Als die Stimme verklungen war, sagte Breckenridge: »Sie erklären, daß sie unseren Anspruch nicht anerkennen und…«
Wharton brachte ihn mit einer ungeduldigen Geste zum Schweigen.
»Ich habe die Nachricht verstanden, Leutnant.«Er nahm selbst das Mikrophon auf und sagte langsam in Fawd: »Hier spricht Colonel Dean Wharton. Wenn Sie die Absicht haben, hier Sonnenbeobachtungen zu machen, so müssen Sie die Erlaubnis auf dem üblichen diplomatischen Weg einholen. Ich bin nicht befugt, eine Landung zu gestatten. Daher muß ich Sie auffordern…«
Er wurde durch eine Stimme aus dem Lautsprecher unterbrochen. »Eritomor — vor held d’chayku kon derinilak…«
Es waren die gleichen Worte, die der Sprecher der Halivanu zuvor gebraucht hatte. Wharton wartete, bis die Botschaft vorüber war und versuchte, sich wieder zum Wort zu melden, aber er hatte kaum den ersten Satz beendet, als die Stimme erneut zu sprechen begann.

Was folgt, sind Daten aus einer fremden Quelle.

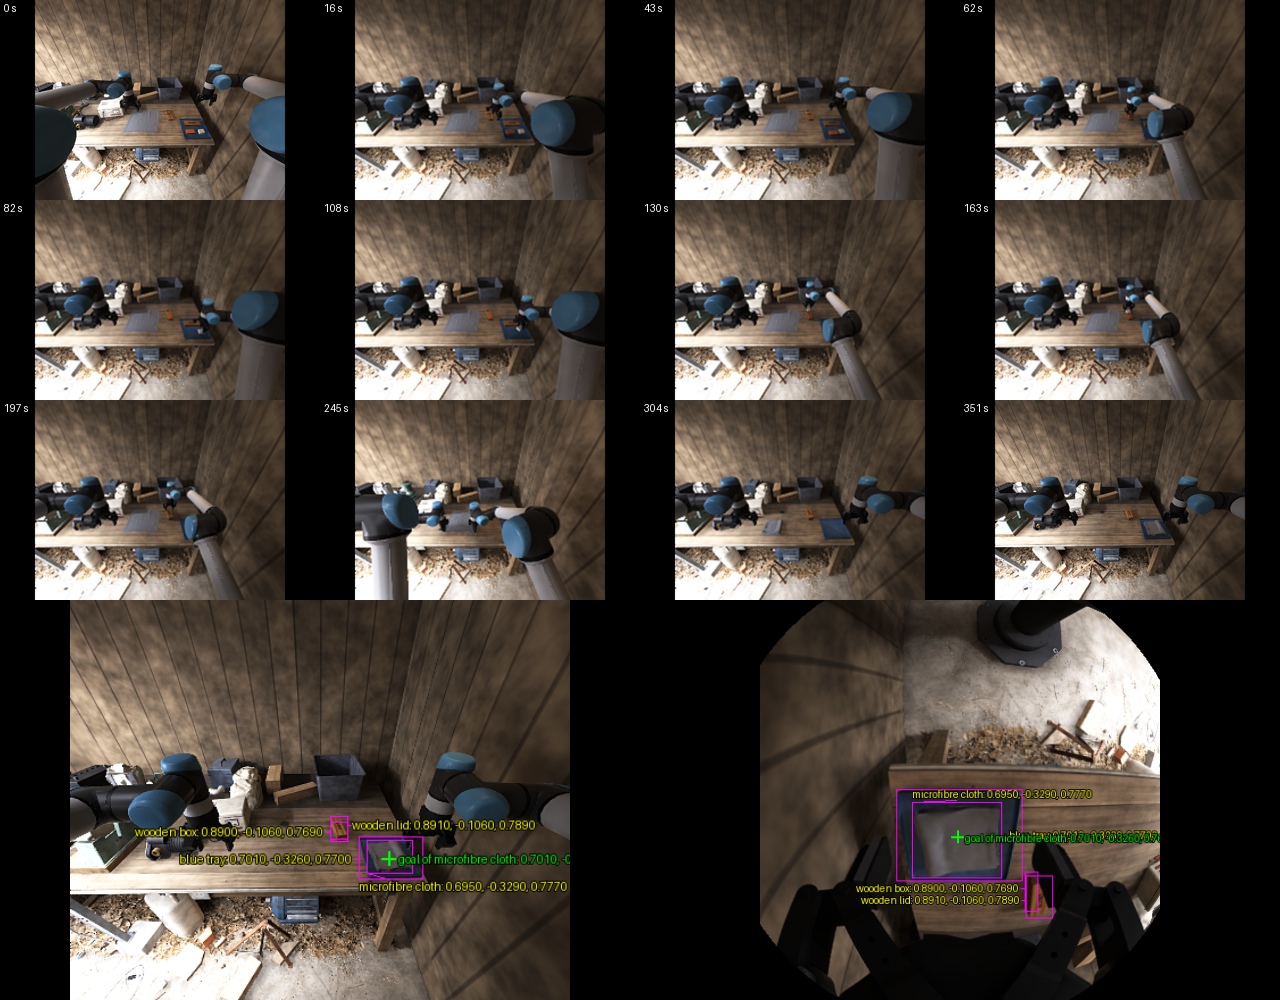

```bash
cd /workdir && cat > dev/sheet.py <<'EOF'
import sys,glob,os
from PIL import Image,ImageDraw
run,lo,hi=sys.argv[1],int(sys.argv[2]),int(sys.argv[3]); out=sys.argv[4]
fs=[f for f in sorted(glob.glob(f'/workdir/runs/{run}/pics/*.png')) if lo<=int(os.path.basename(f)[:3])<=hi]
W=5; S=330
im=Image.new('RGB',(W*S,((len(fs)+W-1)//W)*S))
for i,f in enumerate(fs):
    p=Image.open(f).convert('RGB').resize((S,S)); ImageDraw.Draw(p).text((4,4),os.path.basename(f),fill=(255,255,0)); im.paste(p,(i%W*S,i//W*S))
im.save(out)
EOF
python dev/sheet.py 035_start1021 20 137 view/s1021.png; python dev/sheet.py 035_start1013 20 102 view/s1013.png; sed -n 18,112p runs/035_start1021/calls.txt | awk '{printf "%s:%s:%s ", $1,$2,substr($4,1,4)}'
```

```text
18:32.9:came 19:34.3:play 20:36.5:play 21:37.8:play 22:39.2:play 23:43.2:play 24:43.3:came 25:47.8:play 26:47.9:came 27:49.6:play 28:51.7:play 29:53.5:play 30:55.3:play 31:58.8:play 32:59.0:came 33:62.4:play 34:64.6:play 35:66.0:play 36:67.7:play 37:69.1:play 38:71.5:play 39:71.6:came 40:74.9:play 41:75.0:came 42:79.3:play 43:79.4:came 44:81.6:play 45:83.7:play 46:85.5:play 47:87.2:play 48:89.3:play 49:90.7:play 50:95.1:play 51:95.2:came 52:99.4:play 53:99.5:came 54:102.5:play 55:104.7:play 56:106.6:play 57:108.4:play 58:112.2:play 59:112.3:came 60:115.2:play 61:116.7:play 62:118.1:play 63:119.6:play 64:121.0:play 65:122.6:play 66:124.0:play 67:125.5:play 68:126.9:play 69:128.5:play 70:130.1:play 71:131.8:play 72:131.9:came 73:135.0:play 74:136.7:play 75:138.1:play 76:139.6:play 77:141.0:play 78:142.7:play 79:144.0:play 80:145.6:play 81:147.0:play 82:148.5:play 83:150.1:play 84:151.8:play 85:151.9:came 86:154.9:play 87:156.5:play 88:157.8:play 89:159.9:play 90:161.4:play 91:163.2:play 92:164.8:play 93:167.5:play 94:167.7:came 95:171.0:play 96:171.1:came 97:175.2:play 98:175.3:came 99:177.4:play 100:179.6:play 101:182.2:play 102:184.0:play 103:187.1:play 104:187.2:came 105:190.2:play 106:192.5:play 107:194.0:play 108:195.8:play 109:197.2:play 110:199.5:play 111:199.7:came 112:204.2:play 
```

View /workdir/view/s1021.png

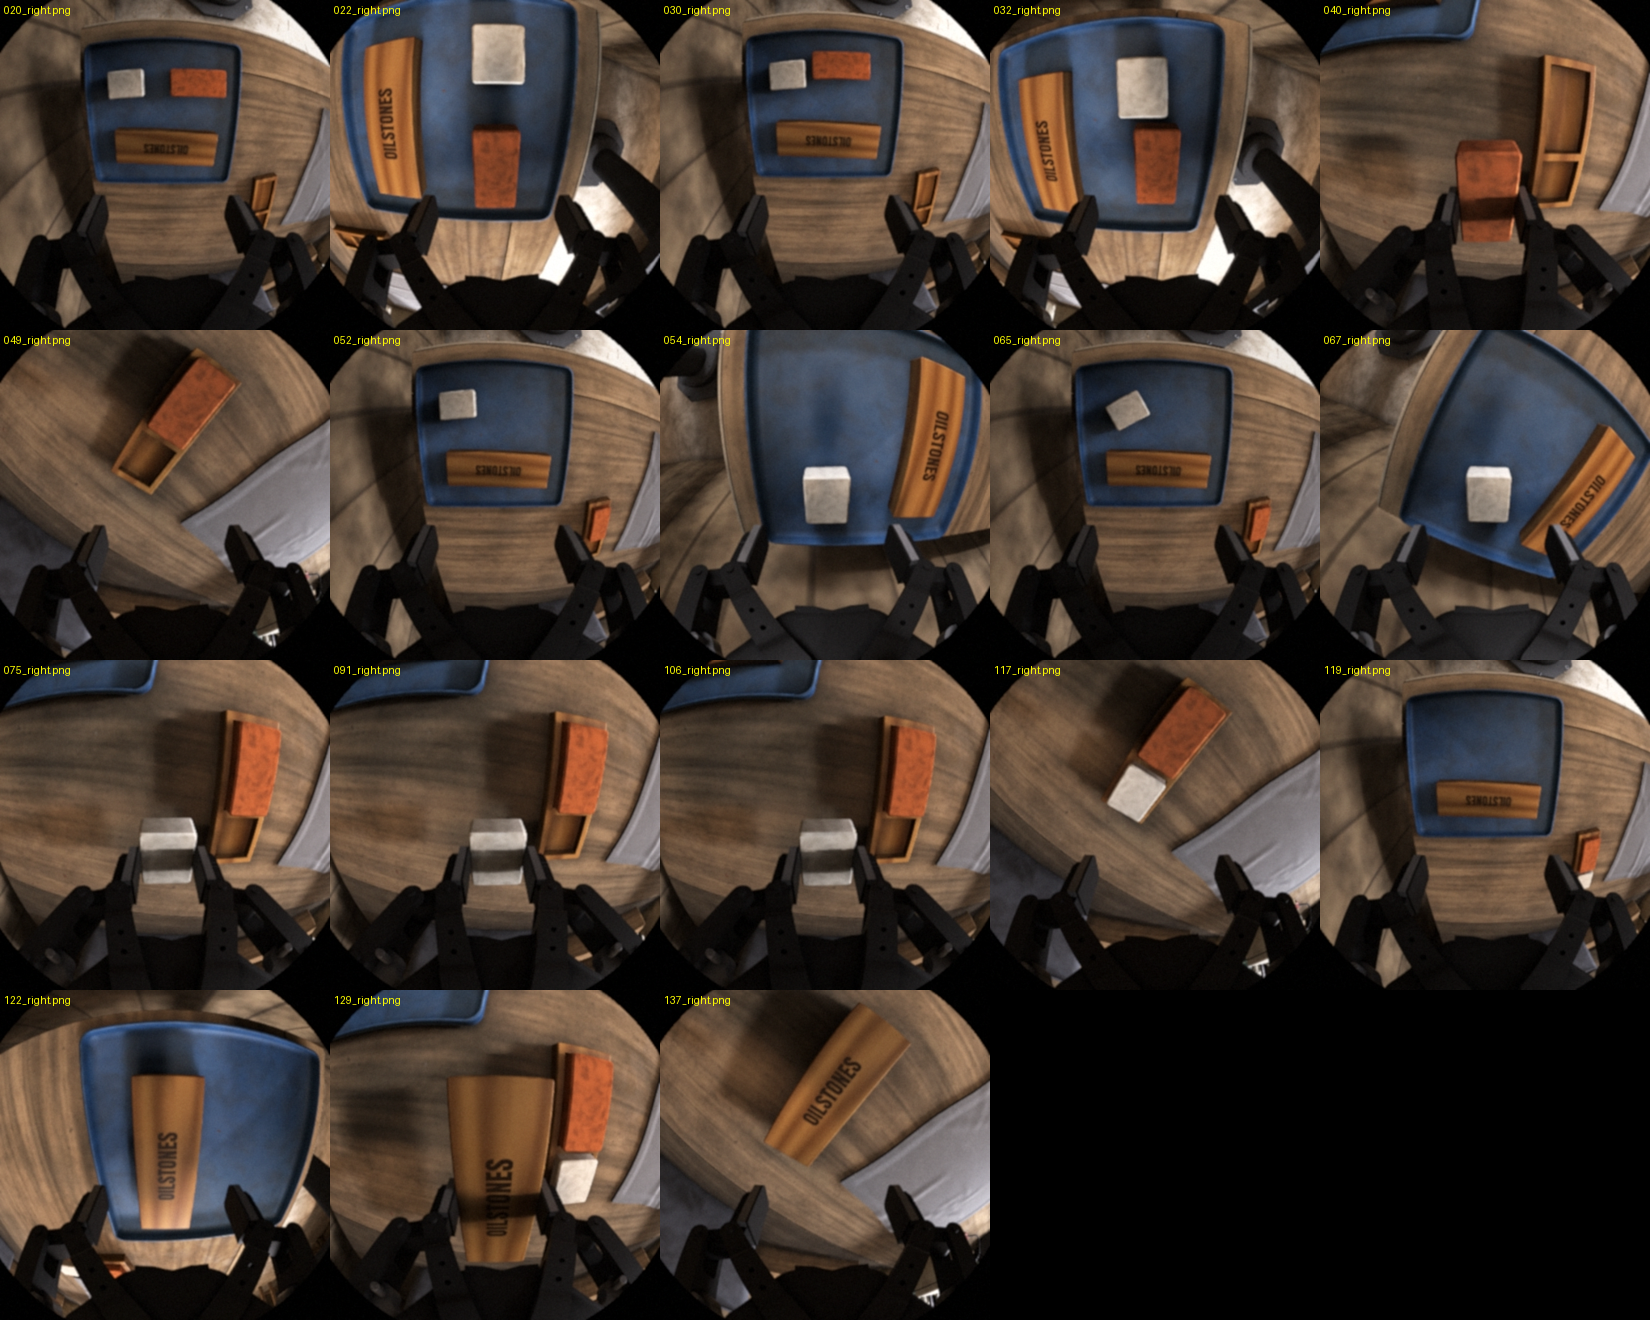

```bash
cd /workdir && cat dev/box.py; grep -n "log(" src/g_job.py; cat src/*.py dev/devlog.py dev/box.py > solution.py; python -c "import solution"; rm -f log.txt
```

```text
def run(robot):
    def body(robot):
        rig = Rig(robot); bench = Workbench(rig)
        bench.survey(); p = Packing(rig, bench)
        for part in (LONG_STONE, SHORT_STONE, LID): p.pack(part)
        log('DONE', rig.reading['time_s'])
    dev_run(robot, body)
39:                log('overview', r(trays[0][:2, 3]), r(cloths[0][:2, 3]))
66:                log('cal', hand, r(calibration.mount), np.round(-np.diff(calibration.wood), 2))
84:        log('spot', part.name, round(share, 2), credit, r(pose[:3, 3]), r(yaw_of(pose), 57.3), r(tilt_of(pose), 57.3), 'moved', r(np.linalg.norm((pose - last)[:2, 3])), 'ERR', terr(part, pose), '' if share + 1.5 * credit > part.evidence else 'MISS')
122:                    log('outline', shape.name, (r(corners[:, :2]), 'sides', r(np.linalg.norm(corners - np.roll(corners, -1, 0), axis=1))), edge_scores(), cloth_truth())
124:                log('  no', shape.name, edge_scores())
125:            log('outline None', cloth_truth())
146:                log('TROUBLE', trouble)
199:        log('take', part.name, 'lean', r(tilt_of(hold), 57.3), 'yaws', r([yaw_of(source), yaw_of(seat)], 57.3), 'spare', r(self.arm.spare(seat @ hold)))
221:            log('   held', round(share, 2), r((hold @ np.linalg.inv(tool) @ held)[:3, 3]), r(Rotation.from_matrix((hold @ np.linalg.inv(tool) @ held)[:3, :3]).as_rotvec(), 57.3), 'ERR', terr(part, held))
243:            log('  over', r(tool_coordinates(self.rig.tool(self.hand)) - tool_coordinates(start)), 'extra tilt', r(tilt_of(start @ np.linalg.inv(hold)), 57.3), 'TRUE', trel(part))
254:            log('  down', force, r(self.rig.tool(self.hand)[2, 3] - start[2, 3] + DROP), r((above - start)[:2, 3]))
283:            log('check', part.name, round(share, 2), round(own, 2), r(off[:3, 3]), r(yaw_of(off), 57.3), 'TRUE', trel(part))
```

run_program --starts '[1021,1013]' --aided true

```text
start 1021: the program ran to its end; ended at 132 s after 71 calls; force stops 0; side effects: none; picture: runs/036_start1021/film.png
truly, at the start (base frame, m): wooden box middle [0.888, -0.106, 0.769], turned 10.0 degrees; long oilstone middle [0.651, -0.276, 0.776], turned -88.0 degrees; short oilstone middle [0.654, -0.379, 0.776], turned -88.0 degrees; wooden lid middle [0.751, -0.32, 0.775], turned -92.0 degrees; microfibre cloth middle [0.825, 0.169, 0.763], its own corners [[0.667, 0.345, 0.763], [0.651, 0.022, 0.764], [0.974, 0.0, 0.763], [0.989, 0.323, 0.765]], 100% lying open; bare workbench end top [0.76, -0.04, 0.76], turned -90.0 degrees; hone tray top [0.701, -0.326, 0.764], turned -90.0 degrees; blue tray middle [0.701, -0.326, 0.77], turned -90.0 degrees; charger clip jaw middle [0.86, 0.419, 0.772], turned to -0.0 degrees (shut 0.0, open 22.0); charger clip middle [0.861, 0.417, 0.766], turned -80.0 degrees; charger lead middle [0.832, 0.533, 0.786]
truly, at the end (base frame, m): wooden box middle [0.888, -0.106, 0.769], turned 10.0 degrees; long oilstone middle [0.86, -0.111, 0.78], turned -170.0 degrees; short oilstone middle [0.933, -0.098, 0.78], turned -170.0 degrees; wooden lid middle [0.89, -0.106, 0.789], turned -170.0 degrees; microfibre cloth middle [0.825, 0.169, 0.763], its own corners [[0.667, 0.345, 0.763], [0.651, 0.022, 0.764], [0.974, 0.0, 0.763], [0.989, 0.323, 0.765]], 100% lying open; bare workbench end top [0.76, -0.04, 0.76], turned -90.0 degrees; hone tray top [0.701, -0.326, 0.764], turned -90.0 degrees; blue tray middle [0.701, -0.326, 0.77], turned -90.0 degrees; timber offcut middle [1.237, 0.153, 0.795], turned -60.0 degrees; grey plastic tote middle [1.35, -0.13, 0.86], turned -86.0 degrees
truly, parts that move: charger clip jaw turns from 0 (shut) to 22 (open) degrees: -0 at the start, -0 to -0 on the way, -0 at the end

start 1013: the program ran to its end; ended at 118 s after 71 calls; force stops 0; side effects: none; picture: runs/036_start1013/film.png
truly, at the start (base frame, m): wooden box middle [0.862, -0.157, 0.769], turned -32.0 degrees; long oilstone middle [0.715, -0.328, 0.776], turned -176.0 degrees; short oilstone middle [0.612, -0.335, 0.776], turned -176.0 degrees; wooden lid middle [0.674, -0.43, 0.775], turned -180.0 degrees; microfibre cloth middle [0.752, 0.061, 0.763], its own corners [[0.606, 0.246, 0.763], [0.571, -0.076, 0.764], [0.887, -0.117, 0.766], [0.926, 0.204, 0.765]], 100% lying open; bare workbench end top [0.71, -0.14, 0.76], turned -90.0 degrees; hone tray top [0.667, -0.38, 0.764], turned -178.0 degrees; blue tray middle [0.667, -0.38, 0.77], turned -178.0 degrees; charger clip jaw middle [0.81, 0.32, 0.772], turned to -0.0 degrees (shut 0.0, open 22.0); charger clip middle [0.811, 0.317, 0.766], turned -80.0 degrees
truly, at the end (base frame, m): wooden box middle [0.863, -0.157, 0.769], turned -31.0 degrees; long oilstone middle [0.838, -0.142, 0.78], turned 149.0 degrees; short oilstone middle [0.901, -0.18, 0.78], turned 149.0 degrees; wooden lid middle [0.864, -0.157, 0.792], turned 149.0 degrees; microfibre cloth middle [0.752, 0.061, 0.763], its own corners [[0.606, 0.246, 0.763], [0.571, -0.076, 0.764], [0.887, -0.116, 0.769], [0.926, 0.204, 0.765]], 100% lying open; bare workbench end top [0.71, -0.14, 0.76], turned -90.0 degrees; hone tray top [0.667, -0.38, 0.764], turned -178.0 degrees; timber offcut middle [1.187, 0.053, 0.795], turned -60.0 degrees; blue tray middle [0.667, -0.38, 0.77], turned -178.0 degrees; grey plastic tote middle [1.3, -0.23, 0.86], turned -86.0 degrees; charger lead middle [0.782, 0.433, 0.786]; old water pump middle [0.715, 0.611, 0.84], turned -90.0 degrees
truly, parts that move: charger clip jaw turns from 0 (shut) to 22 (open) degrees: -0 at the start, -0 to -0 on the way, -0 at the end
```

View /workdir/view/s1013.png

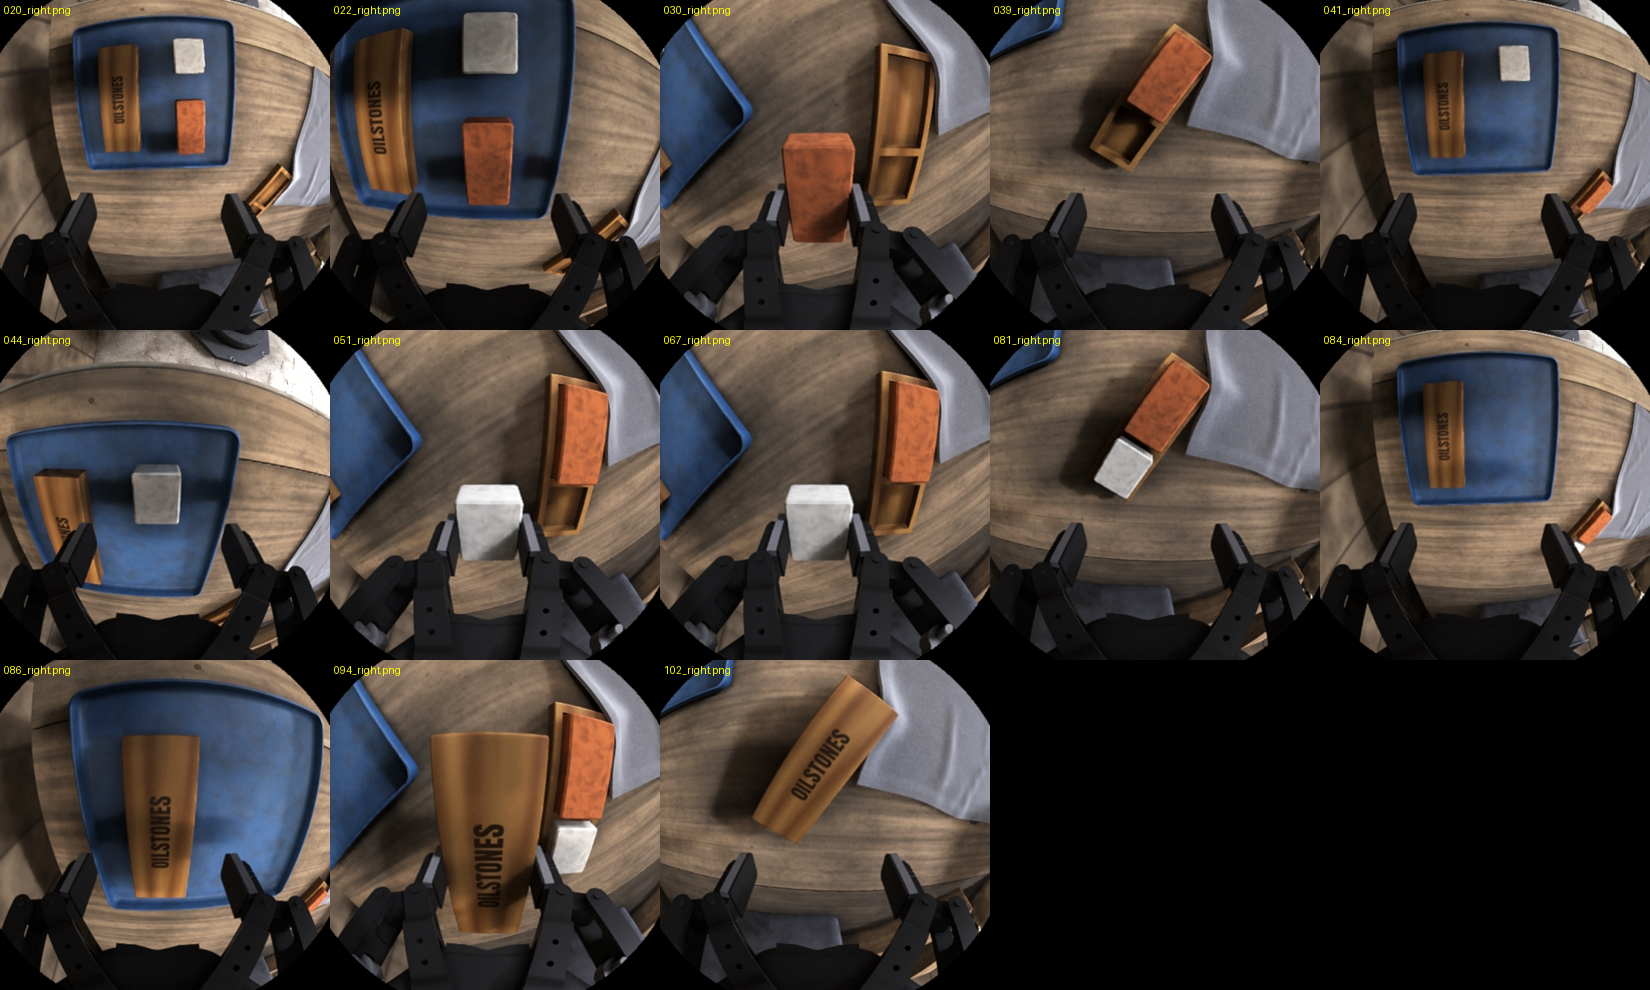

»Eine Bandaufnahme«, murmelte Marshall. »Sie haben die Enden miteinander verbunden, so daß die gleiche Meldung unablässig wiederholt wird.«
»Nehmen wir sie eine Weile auf«, sagte Wharton.
Nach der zehnten Wiederholung, als es keinen Zweifel gab, daß Marshall recht hatte, gab er dem Funker ein Zeichen, das Gerät abzuschalten. Offensichtlich war durch ein gefunktes Ultimatum nichts zu erreichen. Die Halivanu wollten einfach nicht hören. Die einzige Möglichkeit, die noch blieb, bestand darin, einen Boten zu ihnen zu schicken, der das Ultimatum persönlich überbrachte. Wenn das auch erfolglos blieb…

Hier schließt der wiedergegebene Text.